Le Macerie prime e la solidità di Zerocalcare

Zerocalcare Macerie prime

Finito di leggere Macerie prime, il nuovo fumetto di Zerocalcare pubblicato da BAO Publishing, il primo pensiero è stato quello di non poterne fare nessuna recensione accettabile, e non certo perché manchino elementi, spunti e sensazioni di cui poter parlare, di quelle ce ne sono a bizzeffe.

Infatti se il titolo vi ha incuriosito, non passeranno troppe pagine per capire che quelle macerie sono proprio le stesse su cui la generazione dei trenta-quarantenni si trova a camminare da tempo, quelle di un mondo costruito dai nonni e lasciato sgretolare dai padri su cui non si trovano più elementi solidi, ma solo precarietà. Parola orribile in tutti i sensi.

Eppure questa è una cosa con cui conviviamo un po’ tutti, in modo diretto o per interposizione; Calcare stesso, che ne sembra appena uscito dopo il successo avuto dai suoi “disegnetti”, la rivive attraverso le parabole esistenziali dei suoi amici e sulla sua pelle sotto forma di “accolli” e sensi di colpa.

Dunque il problema con questa opera, in cui Zerocalcare dopo Kobane Calling torna a parlare della quotidianità dell’autore stesso (o meglio il suo personaggio) e dei suoi amici, che ormai sono diventati così familiari anche a noi, è che è così vicina e diretta che è impossibile parlarne con distacco.

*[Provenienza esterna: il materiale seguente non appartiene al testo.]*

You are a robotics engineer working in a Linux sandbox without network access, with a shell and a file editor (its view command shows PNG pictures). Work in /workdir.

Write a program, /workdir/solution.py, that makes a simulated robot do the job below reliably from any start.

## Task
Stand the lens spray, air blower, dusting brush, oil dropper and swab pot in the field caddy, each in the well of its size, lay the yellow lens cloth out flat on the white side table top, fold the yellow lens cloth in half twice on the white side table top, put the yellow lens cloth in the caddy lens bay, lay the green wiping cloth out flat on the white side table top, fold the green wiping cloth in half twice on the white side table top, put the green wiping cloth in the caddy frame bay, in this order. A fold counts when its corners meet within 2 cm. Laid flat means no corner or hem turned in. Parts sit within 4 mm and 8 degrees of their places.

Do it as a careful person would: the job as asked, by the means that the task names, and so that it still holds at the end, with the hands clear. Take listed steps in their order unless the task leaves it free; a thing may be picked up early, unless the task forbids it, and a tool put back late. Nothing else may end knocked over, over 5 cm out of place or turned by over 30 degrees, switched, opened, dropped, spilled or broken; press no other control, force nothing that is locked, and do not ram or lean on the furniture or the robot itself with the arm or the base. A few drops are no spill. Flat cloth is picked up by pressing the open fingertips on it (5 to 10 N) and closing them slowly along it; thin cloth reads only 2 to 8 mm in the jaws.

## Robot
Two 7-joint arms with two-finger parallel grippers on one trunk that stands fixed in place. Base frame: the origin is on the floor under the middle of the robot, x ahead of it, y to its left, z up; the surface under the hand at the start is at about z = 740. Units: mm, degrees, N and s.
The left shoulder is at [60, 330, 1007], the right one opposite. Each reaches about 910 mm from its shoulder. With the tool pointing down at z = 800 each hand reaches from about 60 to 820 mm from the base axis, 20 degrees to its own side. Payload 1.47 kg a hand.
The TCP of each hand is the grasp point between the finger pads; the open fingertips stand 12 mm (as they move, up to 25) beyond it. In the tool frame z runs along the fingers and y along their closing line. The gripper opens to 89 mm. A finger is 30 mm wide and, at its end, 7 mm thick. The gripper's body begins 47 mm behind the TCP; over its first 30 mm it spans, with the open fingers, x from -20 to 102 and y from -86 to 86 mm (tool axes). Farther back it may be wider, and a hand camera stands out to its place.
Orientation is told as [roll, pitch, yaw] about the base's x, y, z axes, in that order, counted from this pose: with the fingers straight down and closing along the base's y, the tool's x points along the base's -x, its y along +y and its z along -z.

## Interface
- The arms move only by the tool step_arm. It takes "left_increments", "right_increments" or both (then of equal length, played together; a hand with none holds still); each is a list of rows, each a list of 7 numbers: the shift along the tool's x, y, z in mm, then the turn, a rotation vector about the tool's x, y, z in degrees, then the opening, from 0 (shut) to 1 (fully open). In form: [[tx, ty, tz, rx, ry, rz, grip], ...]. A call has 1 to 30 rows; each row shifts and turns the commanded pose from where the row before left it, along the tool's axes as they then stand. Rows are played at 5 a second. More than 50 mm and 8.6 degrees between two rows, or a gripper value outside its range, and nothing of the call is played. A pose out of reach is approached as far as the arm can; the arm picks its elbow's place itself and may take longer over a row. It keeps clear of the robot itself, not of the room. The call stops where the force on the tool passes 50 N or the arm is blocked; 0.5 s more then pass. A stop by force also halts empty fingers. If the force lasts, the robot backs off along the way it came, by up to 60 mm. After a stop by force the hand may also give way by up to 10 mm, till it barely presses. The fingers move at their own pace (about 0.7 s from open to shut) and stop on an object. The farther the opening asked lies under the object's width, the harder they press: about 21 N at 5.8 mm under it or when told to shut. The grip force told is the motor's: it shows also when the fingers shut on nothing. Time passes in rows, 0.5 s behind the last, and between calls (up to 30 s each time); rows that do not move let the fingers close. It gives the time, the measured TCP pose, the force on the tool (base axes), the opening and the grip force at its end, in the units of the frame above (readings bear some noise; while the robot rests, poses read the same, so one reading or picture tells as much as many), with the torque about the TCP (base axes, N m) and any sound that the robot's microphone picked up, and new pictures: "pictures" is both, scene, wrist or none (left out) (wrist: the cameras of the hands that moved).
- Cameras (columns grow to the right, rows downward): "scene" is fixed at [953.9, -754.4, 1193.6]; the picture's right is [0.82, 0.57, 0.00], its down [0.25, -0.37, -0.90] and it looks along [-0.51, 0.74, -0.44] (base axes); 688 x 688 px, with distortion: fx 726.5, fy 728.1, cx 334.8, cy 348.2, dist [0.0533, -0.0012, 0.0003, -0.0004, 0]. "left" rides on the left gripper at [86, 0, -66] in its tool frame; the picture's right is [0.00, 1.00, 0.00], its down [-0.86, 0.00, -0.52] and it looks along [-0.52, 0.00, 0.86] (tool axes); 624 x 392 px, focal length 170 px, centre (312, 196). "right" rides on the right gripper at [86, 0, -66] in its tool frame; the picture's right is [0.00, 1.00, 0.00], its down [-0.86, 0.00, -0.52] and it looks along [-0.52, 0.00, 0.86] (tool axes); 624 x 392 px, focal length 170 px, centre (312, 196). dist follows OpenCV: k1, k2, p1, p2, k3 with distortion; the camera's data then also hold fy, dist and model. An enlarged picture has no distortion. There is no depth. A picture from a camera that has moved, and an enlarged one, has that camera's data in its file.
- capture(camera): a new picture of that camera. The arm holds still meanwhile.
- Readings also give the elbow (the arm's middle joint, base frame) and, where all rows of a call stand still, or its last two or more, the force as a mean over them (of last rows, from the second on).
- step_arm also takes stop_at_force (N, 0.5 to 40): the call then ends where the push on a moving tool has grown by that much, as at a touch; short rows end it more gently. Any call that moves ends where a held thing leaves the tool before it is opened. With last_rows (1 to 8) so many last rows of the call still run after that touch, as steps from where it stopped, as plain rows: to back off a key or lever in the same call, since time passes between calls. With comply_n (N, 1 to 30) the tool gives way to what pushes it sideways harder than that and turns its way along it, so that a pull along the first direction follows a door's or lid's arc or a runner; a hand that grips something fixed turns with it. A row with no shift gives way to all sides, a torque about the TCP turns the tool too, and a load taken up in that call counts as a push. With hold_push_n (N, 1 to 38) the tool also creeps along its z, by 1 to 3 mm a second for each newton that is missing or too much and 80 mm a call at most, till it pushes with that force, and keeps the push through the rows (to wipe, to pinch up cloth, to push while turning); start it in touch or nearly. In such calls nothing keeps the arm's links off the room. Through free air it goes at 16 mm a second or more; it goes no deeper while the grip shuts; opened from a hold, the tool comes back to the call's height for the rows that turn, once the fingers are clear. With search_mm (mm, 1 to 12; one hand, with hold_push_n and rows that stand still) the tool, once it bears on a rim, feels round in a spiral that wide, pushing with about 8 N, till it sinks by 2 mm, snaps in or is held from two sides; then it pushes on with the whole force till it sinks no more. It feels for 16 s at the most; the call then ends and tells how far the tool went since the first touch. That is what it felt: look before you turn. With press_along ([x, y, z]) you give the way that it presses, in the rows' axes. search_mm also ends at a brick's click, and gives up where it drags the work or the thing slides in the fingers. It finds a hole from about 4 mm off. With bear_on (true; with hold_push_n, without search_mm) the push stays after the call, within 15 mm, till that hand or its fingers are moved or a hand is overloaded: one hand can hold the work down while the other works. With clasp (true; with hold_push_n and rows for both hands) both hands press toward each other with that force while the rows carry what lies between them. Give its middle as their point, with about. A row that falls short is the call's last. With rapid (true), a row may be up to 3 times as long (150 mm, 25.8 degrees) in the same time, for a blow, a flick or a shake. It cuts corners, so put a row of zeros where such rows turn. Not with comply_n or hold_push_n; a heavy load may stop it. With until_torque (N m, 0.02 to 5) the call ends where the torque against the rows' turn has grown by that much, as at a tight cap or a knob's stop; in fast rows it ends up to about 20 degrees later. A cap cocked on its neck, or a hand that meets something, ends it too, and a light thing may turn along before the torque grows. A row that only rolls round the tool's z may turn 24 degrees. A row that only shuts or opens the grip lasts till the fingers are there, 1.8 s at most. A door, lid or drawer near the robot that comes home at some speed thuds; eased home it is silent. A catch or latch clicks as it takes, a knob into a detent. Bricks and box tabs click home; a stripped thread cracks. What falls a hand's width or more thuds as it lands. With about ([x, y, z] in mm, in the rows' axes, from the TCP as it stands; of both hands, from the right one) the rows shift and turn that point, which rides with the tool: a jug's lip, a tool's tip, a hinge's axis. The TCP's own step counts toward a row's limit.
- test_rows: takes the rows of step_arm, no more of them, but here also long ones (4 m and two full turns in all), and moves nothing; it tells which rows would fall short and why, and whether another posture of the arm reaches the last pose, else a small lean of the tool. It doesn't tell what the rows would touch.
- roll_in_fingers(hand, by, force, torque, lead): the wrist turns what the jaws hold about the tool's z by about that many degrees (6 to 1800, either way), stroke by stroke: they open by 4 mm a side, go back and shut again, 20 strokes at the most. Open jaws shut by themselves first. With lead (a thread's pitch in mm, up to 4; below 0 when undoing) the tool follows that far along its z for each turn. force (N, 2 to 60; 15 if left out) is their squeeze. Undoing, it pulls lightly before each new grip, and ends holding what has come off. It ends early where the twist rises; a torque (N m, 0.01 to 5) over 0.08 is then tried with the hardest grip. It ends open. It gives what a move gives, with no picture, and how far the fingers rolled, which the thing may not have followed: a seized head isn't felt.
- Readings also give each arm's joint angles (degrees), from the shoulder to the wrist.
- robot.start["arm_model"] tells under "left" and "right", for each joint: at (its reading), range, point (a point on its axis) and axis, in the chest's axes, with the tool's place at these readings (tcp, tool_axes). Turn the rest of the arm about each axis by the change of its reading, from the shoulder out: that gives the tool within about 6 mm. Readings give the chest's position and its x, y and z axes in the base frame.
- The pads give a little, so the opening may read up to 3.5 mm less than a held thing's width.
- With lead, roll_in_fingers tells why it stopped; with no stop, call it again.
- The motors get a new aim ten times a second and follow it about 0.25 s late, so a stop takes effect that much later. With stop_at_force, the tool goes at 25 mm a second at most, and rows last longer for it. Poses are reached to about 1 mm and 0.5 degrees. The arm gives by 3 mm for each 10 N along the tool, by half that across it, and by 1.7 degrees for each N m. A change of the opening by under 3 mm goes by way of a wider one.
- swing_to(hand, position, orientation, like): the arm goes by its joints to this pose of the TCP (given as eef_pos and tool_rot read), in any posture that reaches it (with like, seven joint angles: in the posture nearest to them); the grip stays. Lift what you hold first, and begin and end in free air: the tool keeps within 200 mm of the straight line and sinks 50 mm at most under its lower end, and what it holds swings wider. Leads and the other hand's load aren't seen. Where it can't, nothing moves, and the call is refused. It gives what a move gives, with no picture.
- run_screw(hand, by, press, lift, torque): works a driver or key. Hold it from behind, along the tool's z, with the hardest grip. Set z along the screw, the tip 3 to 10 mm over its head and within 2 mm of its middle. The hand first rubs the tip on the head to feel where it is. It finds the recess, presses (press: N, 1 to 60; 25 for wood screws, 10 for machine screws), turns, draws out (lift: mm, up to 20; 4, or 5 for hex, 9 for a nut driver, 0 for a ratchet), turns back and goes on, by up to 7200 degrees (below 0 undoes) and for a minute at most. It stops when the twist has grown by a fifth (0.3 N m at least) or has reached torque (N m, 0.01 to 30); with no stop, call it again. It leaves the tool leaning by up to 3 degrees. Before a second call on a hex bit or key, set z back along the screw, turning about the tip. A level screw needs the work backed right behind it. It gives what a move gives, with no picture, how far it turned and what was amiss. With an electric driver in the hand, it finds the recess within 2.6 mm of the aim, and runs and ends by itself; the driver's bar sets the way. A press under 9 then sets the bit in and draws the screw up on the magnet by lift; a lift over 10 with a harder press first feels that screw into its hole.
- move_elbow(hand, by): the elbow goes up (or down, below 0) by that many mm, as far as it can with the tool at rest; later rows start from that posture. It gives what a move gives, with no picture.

Inoltre Macerie prime è una storia non conclusa, è un lungo preludio, la presentazione di intrecci narrativi di cui si svelerà il disegno solo nella seconda parte, conclusiva, che vedrà la luce (parole dell’autore) solo a maggio. Per ora quello che si comprende è che le vicende che riportano insieme il gruppo storico di amici di Calcare non sono fini a sé stesse, ma cucite, ancora a larghe maglie, con una sotto trama inquietante che non si dipana abbastanza per poterla decifrare.

Zerocalcare Macerie prime

La certezza con questo autore però è la sua capacità di comunicare e raccontare, la certezza che continuando a leggere arriveremo al punto in cui la storia ci assesterà quella mazzata da spezzare il cuore, tutte le strade buie percorse troveranno il loro traguardo in una conclusione che ci colpirà diritto al petto, come è successo finora.

Non sembra ci sia da temere che la vena artistica di Zerocalcare si sia esaurita, anche se in questo volume si ride forse un po’ di meno e alcuni passaggi sembrino un filo macchinosi: è evidente infatti che sotto c’è un piano ben preciso che esige anche dei precisi meccanismi che tolgono anche un poco di spontaneità.

Zerocalcare Macerie prime

La bravura di Michele Reich non risiede solo nella capacità registica di mostrarci gli eventi che racconta riuscendo a personalizzare e rendere vividi fatti e personaggi, ma è proprio nel modo di raccontare, modo che trova sorgente nella vivacità popolare, nella romanità (anche se le sue origini non sono strettamente romane, il vivere a Rebibbia ha influito sicuramente nel modus operandi del Nostro), in quella genuina abilità di dire e ridicolizzare, di esaminare e riprodurre, che scorre nelle vene dei latini in generale e dei romani in particolare, che da Belli a Verdone ha creato un genere specifico.

Zerocalcare riesce attraverso i disegni a portare su carta i racconti orali tipici delle borgate, ricchi di flashback e memorie, di ricapitolazioni e riflessioni personali, naturalmente aggiungendoci elementi fondamentali che rendono tali storie universali e adattabili alla sensibilità e ai bisogni dei lettori.

Se non fosse che lui stesso mi ci manderebbe, non esiterei a paragonare i fumetti di Zerocalcare alle opere classiche, e intendo dire proprio omeriche: come un aedo dei giorni nostri, riporta nelle sue storie ideali e convinzioni condivisibili da molti; quel modo di rappresentare i protagonisti con sembianze diverse o animalesche, collegate alle loro caratteristiche, non è poi così diverso dalla reiterazione di patronimici o epiteti che gli aedi usavano per caratterizzare e far memorizzare i personaggi delle loro storie; infine i suoi racconti non sono mai fine a sé stessi, ma hanno uno scopo educativo e di crescita. Chi ha letto il volume avrà anche notato l’introduzione di figure mitiche e divinità, insieme al valore riconosciuto al passaggio della conoscenza, all’importanza degli anziani e della memoria collettiva che inaspettatamente sembra dare sostegno a questa similitudine apparentemente improbabile.

Aspettiamo dunque maggio per la sua conclusione e intanto godiamo di questa storia che poggia su macerie e aspira alla solidità.